Antibiotic resistance and the media
The Republic 19/9/2008
SCIENCE & TECHNOLOGY The alarm of scientists in The Lancet: Medicine is likely to go back
more you use drugs, the lower the effectiveness and develop resistant strains
arrives bacterium is the defeat of the invincible
antibiotics
ELENA Dusi
Antibiotics changed the world. "But now we risk returning to a world without antibiotics," warned an editorial in today's British Medical Journal. Not that drugs are disappearing from shelves, in fact. In Italy each person consumes more than two packages each year. But the speed with which bacteria can survive our medicines is much higher than the rate at which pharmaceutical companies are developing new weapons. Just goes back to 1998, the World Health Organisation's first call for the responsible use of these drugs.
Ten years later, the race between white coats and bacilli sees second gear at higher speeds. "The greatest successes of modern medicine at risk of failing. Without the effectiveness of antibiotics, surgery, organ transplants and chemotherapy against tumors would be unthinkable" says Otto Cars, professor at the University Uppsala from a life that is responsible for antibiotic resistance.
erosion is slow, and this goes unnoticed. But every time you use an antibiotic, some bacteria surviving treatment. The resistant strain multiplies and strengthens the principle of natural selection. The next time the antibiotic is used to clear an infection, will have the same effect as cold water. Before the failure of a drug, the only way is to find an alternative.

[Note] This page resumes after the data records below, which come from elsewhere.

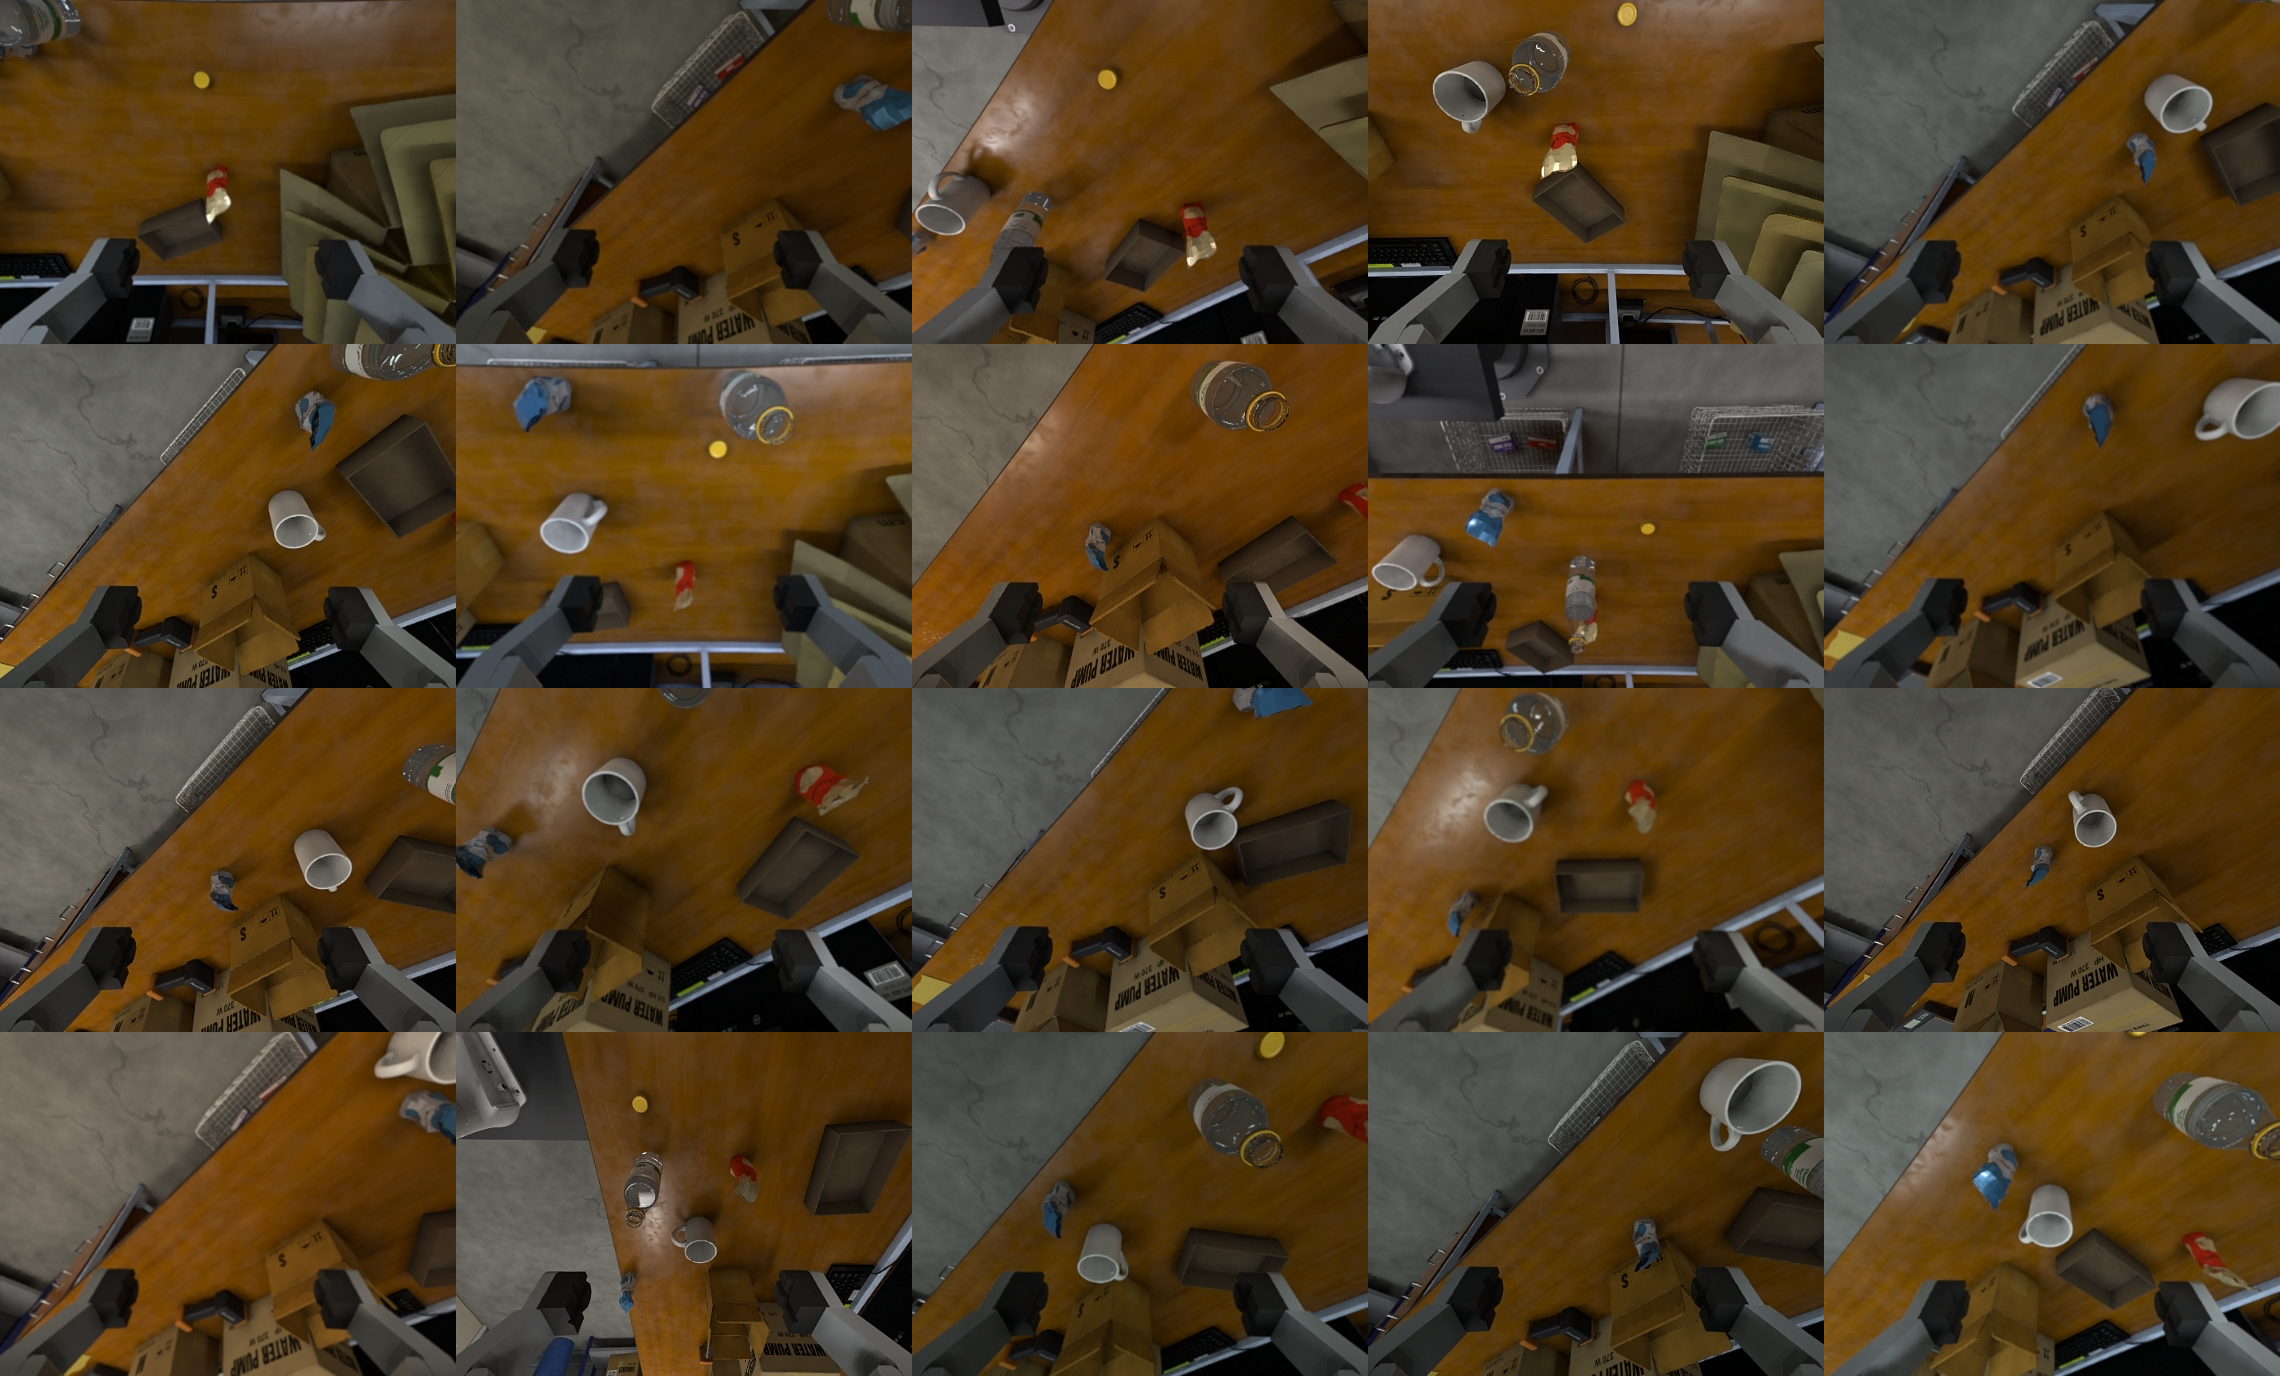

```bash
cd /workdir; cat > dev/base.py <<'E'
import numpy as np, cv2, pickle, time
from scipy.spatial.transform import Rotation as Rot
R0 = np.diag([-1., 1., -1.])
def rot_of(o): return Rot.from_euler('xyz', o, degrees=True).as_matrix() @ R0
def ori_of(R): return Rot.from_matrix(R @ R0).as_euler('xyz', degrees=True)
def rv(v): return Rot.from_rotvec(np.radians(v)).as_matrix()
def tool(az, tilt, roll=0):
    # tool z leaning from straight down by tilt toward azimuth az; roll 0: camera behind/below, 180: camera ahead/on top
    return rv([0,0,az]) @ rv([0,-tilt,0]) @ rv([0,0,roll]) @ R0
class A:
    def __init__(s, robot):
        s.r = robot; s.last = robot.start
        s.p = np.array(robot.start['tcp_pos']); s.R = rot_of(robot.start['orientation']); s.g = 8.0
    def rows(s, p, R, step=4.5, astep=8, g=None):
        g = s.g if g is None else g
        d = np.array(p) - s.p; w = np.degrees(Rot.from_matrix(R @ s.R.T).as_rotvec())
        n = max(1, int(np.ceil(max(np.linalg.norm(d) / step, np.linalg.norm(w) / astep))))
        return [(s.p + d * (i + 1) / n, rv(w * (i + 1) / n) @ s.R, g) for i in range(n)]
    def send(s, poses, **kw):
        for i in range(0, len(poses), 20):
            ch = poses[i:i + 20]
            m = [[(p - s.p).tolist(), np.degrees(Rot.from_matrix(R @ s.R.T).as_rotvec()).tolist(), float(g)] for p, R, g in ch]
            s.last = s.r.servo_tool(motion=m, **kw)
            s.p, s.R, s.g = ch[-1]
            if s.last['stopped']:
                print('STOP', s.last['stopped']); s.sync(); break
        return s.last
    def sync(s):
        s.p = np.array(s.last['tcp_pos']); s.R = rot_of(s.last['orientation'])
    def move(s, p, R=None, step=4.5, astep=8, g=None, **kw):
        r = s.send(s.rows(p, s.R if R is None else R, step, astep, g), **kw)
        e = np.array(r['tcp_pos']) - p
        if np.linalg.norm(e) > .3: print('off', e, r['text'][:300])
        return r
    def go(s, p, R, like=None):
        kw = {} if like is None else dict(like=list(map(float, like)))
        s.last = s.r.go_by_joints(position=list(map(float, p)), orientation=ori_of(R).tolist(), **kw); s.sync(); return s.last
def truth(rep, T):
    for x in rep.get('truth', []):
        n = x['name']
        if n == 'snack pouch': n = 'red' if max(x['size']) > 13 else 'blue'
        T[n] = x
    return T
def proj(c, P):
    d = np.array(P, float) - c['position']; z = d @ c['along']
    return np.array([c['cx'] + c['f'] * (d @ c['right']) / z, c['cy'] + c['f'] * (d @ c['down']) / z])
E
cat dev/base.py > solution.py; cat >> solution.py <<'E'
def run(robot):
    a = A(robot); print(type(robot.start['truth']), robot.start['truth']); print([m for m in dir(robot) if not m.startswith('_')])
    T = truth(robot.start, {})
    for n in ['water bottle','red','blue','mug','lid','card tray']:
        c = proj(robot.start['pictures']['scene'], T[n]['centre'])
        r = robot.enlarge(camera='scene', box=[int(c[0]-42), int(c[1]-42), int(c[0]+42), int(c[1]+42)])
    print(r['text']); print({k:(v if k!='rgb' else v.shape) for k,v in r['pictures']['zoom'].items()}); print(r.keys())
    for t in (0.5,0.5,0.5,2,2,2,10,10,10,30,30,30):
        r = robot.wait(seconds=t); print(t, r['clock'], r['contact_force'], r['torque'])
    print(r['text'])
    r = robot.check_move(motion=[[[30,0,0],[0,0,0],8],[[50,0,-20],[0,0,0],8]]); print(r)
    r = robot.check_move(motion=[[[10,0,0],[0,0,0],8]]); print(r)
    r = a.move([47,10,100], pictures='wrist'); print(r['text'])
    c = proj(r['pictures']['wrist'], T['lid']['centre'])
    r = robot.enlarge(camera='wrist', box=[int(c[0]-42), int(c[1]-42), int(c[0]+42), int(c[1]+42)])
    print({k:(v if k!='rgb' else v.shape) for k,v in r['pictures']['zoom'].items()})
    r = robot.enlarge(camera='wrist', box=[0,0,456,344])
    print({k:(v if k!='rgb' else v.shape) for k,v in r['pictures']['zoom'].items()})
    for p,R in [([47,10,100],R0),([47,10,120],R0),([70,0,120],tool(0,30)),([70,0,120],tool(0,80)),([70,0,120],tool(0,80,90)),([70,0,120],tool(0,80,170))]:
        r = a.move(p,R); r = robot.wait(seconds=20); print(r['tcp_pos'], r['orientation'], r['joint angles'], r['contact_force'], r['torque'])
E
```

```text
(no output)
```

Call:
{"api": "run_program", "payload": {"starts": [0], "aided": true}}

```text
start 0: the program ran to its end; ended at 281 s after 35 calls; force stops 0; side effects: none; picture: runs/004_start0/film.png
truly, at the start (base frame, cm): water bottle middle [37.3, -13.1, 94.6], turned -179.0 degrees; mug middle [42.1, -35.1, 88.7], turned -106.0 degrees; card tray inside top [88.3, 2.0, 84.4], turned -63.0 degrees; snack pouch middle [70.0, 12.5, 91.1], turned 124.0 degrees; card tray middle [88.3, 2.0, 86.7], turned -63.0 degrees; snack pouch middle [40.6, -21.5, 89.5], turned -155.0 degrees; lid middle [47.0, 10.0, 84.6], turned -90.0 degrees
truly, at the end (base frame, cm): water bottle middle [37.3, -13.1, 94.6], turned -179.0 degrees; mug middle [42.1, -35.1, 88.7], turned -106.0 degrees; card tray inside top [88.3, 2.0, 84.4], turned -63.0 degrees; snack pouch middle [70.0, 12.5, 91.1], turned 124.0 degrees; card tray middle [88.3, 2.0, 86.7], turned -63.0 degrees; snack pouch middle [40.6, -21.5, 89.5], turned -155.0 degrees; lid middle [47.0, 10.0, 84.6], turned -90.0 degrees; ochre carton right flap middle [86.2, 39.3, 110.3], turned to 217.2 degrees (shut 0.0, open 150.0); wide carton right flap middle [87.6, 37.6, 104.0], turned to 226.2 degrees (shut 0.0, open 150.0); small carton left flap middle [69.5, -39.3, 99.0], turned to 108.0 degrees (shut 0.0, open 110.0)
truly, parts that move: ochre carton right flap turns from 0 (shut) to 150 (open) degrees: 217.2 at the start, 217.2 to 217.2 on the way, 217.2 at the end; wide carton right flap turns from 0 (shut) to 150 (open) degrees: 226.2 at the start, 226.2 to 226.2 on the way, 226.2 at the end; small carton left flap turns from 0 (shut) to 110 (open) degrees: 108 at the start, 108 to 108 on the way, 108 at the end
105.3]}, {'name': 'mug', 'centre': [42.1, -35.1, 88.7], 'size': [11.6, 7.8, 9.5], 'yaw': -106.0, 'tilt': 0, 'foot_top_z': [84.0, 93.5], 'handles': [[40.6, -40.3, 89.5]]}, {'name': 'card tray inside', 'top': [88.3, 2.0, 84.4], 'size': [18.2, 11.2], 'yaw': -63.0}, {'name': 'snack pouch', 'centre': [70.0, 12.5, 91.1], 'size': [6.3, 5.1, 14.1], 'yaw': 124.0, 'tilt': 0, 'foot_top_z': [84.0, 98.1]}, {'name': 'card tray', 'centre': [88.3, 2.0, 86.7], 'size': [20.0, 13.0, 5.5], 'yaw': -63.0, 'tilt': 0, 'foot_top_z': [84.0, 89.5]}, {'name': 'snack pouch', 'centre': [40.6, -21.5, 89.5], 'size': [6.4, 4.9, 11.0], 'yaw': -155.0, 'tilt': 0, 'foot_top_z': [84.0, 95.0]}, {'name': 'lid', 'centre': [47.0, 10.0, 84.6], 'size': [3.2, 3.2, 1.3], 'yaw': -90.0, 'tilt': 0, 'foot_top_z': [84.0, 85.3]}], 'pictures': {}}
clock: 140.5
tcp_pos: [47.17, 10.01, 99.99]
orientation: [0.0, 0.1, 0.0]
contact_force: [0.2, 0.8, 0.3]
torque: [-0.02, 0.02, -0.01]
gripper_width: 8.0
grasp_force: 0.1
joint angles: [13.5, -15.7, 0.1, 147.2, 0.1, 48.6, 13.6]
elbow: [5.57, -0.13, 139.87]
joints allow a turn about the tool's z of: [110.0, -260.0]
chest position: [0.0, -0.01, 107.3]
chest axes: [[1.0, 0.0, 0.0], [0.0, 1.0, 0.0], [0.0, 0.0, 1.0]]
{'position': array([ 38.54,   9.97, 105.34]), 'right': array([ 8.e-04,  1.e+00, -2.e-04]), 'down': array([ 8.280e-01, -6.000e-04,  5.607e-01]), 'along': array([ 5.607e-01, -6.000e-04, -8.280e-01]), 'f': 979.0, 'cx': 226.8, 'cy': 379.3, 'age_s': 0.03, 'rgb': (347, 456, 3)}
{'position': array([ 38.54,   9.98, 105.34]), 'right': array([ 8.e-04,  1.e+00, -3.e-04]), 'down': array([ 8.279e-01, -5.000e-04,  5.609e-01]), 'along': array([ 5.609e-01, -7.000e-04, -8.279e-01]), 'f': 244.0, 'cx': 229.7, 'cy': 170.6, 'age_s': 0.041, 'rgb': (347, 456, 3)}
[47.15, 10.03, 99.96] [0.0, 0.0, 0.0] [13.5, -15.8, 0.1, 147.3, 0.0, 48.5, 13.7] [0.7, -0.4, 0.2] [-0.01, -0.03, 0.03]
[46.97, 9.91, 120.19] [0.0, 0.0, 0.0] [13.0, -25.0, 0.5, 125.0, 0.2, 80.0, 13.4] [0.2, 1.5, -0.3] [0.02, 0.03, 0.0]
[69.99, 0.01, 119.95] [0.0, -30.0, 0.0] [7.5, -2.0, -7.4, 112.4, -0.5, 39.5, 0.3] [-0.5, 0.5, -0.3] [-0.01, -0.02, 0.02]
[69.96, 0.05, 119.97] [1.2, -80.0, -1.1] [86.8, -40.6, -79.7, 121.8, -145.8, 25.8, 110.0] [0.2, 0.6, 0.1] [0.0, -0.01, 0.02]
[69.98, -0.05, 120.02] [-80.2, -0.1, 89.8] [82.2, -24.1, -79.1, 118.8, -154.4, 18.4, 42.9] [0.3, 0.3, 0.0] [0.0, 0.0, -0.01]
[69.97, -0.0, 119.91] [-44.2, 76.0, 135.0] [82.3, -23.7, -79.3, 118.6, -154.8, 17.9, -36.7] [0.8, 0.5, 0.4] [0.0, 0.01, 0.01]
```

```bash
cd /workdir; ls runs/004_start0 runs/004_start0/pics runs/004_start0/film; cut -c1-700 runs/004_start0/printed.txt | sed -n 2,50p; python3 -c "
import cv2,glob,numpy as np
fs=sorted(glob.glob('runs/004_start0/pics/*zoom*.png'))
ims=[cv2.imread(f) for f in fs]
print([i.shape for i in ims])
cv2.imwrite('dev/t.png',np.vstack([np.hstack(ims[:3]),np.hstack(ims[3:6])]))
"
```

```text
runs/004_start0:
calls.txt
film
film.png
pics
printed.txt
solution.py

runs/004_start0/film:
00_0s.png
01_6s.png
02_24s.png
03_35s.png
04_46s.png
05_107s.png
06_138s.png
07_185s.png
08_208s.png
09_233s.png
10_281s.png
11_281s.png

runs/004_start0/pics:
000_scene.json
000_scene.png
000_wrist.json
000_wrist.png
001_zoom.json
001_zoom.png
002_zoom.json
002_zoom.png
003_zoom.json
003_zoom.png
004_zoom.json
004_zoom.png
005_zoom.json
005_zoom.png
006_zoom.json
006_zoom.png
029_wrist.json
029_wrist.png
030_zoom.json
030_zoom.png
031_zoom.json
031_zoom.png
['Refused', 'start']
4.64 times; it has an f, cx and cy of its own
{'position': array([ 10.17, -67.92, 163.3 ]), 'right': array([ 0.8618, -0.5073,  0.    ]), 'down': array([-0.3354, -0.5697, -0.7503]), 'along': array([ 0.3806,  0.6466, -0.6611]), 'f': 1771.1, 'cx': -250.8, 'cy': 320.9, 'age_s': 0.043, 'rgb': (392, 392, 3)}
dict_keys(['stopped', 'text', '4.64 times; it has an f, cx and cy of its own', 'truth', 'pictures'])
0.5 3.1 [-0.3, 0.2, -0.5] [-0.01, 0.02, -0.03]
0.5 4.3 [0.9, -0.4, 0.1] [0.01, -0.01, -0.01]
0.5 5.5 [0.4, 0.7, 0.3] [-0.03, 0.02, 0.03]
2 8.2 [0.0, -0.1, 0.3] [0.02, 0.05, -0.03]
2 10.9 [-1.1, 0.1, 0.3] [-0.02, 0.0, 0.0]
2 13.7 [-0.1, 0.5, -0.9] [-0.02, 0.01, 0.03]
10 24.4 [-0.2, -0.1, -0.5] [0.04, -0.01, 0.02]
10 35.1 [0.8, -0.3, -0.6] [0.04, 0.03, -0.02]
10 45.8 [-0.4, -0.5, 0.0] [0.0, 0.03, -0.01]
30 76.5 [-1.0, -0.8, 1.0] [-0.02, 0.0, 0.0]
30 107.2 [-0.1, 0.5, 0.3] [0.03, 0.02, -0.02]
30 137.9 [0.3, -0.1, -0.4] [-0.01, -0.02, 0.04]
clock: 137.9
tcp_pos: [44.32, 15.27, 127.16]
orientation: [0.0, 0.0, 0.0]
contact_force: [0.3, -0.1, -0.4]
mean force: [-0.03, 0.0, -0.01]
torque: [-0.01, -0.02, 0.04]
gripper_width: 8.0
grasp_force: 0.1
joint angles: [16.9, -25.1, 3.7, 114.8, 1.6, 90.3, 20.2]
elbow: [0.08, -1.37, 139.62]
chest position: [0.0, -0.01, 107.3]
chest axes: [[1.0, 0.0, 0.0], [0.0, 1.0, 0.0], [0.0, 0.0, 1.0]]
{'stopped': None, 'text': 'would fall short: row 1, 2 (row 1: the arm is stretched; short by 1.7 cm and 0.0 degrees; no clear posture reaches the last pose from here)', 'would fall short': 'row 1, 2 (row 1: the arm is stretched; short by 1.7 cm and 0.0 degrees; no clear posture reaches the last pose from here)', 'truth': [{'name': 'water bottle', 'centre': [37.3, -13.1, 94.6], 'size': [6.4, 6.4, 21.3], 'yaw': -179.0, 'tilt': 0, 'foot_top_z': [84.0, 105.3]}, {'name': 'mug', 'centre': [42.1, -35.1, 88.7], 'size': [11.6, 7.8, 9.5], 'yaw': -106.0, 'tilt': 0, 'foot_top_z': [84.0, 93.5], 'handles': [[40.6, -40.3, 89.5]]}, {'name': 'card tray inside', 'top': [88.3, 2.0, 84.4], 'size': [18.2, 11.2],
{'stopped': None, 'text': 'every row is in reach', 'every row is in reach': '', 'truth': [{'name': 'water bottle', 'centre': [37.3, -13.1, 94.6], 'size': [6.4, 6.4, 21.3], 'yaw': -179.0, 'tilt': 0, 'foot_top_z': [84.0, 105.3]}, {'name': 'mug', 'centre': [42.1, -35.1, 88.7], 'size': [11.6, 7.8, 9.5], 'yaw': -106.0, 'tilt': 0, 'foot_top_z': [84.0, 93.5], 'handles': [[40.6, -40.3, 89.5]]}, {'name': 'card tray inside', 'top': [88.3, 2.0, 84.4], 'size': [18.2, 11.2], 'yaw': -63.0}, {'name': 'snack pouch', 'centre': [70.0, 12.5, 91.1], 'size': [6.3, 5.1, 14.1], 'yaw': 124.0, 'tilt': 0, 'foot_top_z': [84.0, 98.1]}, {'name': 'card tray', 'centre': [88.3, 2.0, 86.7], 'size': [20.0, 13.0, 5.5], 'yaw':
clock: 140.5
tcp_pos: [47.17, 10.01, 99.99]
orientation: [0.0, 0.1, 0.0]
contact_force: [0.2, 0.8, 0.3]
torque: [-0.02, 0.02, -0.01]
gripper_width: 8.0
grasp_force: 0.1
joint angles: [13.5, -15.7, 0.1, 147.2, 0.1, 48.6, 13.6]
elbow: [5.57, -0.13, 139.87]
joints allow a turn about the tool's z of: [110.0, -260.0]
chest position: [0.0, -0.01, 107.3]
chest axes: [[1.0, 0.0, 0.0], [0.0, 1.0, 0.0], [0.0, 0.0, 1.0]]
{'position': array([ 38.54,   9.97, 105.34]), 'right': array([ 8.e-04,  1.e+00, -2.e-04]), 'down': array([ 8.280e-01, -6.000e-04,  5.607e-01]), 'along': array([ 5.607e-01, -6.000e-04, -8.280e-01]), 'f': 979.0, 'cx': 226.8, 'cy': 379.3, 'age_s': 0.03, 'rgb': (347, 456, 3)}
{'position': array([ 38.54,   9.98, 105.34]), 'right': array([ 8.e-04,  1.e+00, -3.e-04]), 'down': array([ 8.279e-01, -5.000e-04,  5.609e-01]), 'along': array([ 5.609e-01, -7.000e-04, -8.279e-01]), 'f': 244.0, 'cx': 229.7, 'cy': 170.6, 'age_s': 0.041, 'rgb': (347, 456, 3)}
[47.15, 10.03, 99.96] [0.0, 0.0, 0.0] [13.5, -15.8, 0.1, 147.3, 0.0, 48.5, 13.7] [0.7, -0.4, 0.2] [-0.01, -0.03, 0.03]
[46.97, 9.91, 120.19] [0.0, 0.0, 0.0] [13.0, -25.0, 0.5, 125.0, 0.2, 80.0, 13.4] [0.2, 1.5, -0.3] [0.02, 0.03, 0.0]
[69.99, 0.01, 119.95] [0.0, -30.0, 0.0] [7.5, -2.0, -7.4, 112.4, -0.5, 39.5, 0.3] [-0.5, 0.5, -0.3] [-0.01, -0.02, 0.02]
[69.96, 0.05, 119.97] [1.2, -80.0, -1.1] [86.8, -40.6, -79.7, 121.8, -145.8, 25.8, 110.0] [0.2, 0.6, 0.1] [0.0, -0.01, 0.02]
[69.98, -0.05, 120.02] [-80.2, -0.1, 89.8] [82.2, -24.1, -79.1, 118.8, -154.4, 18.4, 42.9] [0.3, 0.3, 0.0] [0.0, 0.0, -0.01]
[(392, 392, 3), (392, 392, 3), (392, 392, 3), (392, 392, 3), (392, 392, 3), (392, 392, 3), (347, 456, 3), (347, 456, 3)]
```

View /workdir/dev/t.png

"But the use and abuse of antibiotics - explains Cars - coincides with a slowdown in developing new medicines." Between 1930 and 1969, more than a dozen new classes of antibiotics have entered into production. But since 1970 have been identified only two new classes. And if you go to count the individual labels approved by the U.S. healthcare system, from 16 in the five years 1983-87 was passed at 7 to 1998-2002.
armored Prince of bacteria to antibiotics in front, meanwhile, is reported more frequently in hospitals. Methicillin-resistant Staphylococcus aureus (MRSA) causes various kinds of infections, including a severe form of pneumonia. While in 1989 strains of Staphylococcus aureus sensitive to antibiotics accounted for 99 percent of all those isolated in 2002 on two well-infection was instead caused by drug-resistant strains, and also rejected the sender's attacks vehement launched by white coats. The deaths in UK hospitals where MRSA is mentioned in the medical record increased from 50 in 1993 to an impressive 1600-2006.
The news of the pharmaceutical industry to describe ongoing experiments to derive new classes of antibiotics from the silkworm, honey, and even blood of the crocodile. But none of these roads is keeping its promises. "We take the 15 largest companies in the world" continues Cars. "Only one, 6 percent of new medicines in the developing world belongs to the category of antibiotics." With two billion passengers annually transport aircraft across the globe and the worldwide distribution of food, then, super-resistant bacteria do not know more borders. And knowing that the figure of 70 per cent of neonatal infections become insensitive to the drugs come from faraway Tanzania is not enough to reassure. When
between 1928 and 1929 Alexander Fleming discovered penicillin and gave the world the opportunity to make harmless infections that were fatal, he gave the world a true "public good". With antibiotics, the failure of an individual is paid by all. "Every time that each of us consumes a dose, inevitably exhausts a fraction of its effectiveness," notes Cars. Just a single wrong therapy to bring about a more resistant strain and we have lost in the mile race for men and bacteria.